Wacana penentuan awal bulan Hijriah melalui metode hisab merupakan salah satu isu penting dalam diskursus fikih kontemporer yang masih memunculkan perbedaan pandangan di kalangan ulama. Secara umum, terdapat tiga kecenderungan utama dalam menyikapi persoalan ini: kelompok yang menolak hisab secara mutlak, kelompok yang menjadikan hisab sebagai pendukung rukyat, dan kelompok yang menerima hisab sebagai dasar utama penetapan awal bulan.
Kedudukan Hisab dalam Pandangan Syaikh Ali Jum’ah
Dalam konteks perdebatan tersebut, Syaikh Prof. Dr. Ali Jum’ah memberikan apresiasi kuat terhadap penggunaan ilmu hisab dalam penentuan awal bulan Hijriah. Menurut beliau, hisab memiliki tingkat akurasi yang tinggi karena berbasis pada perhitungan astronomis yang bersifat ilmiah, sistematis, dan dapat diuji. Oleh sebab itu, hisab memiliki kedudukan penting bahkan cenderung lebih kuat dalam aspek kepastian dibandingkan metode rukyat.
Kelemahan Rukyat dan Aspek Objektivitas Ilmiah
Syaikh Ali Jum’ah menjelaskan bahwa rukyat bersifat inderawi dan sangat bergantung pada kondisi pengamat. Faktor cuaca, atmosfer, keterbatasan penglihatan manusia, serta kondisi geografis dapat mempengaruhi hasil pengamatan hilal. Karena itu, rukyat memiliki potensi ketidakpastian yang lebih besar dibandingkan hisab yang berbasis data matematis dan astronomis.
Hilal sebagai Fenomena Astronomis
Menurut beliau, hilal merupakan fenomena astronomis yang dapat diprediksi secara ilmiah.

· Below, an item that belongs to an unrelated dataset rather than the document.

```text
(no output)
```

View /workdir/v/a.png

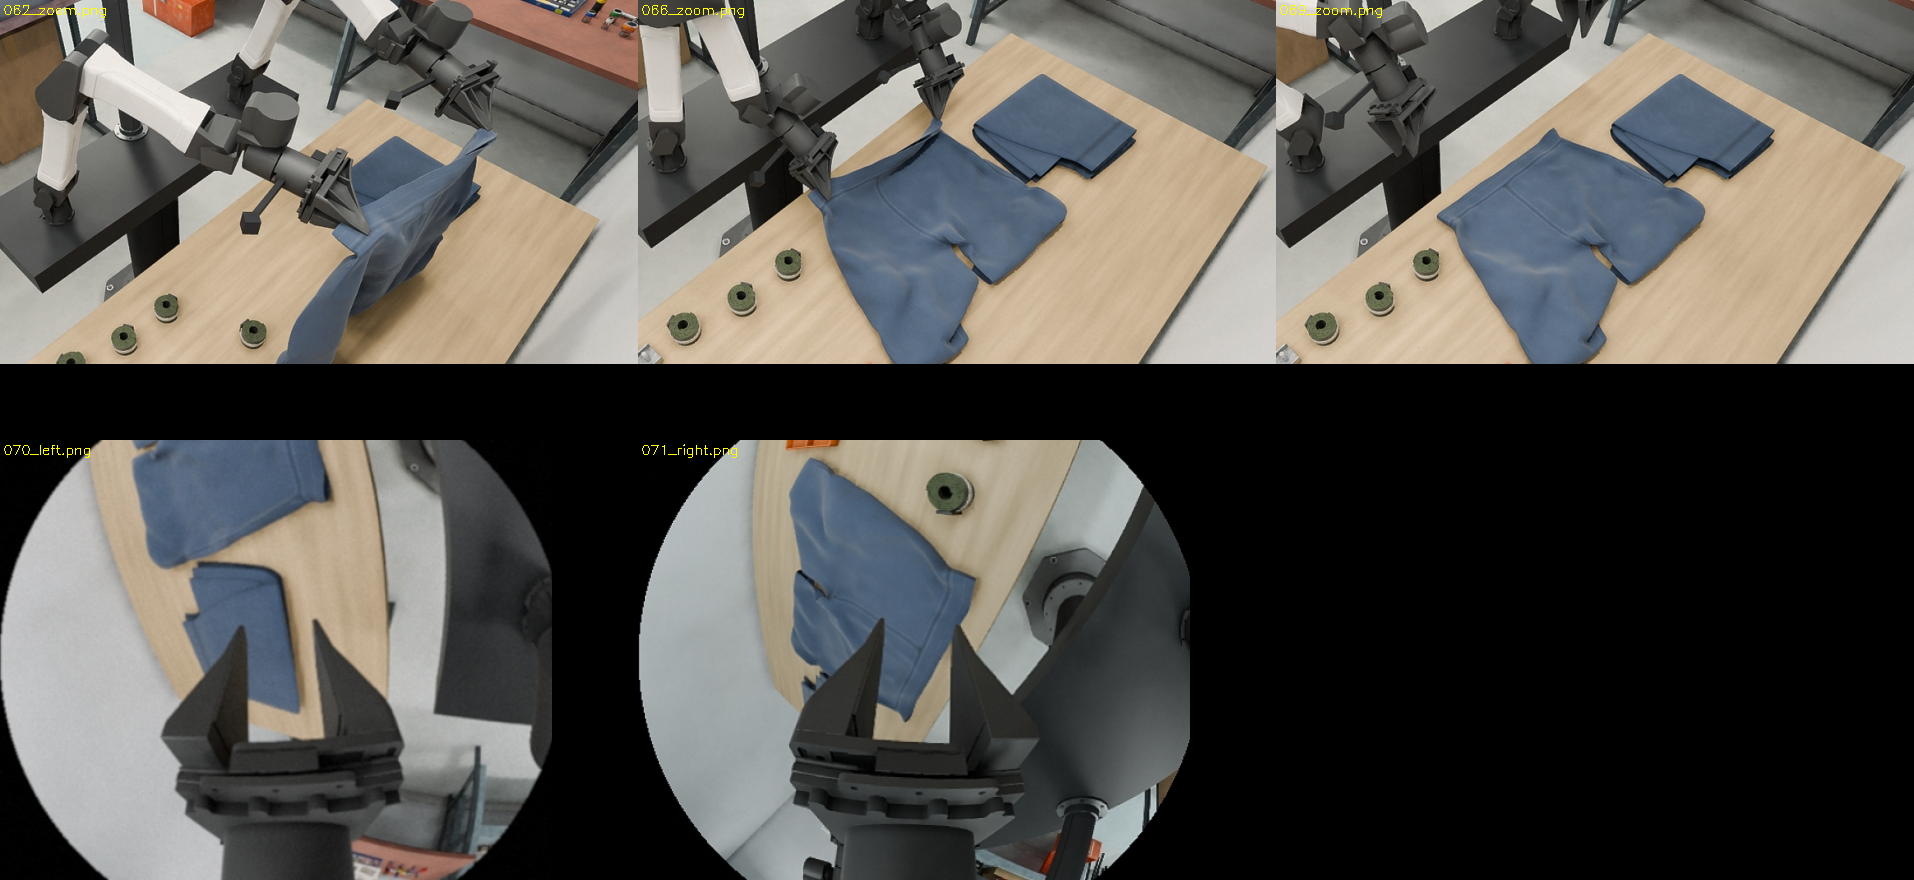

Dengan perkembangan ilmu falak modern dan teknologi observasi, posisi bulan dan kemungkinan terlihatnya hilal dapat dihitung dengan sangat presisi. Hal ini memperkuat argumentasi bahwa hisab memiliki peran penting dalam penentuan kalender Islam.
Landasan Fikih dan Maqāṣid Syariah
Perbedaan pandangan dalam penentuan awal bulan, menurut Syaikh Ali Jum’ah, berakar pada perbedaan dalam memahami dalil-dalil syariat. Sebagian ulama berpegang pada pendekatan tekstual, sementara yang lain mempertimbangkan maqāṣid al-syarī‘ah, yaitu tujuan hukum Islam yang menekankan kemudahan dan kemaslahatan umat. Dalam konteks ini, penggunaan hisab dinilai sejalan dengan prinsip kemaslahatan tersebut.
Kesimpulan
Pemikiran Syaikh Ali Jum’ah menunjukkan adanya kecenderungan kuat untuk mengintegrasikan ilmu falak modern dengan prinsip-prinsip syariat Islam dalam penentuan awal bulan Hijriah. Hisab dipandang sebagai metode yang lebih akurat dan ilmiah dibandingkan rukyat, tanpa menafikan dasar-dasar syar’i yang melandasinya. Dengan demikian, pendekatan ini menawarkan solusi yang lebih objektif, presisi, dan sesuai dengan perkembangan ilmu pengetahuan modern, sekaligus tetap mempertimbangkan tujuan syariat dalam memberikan kemudahan bagi umat Islam.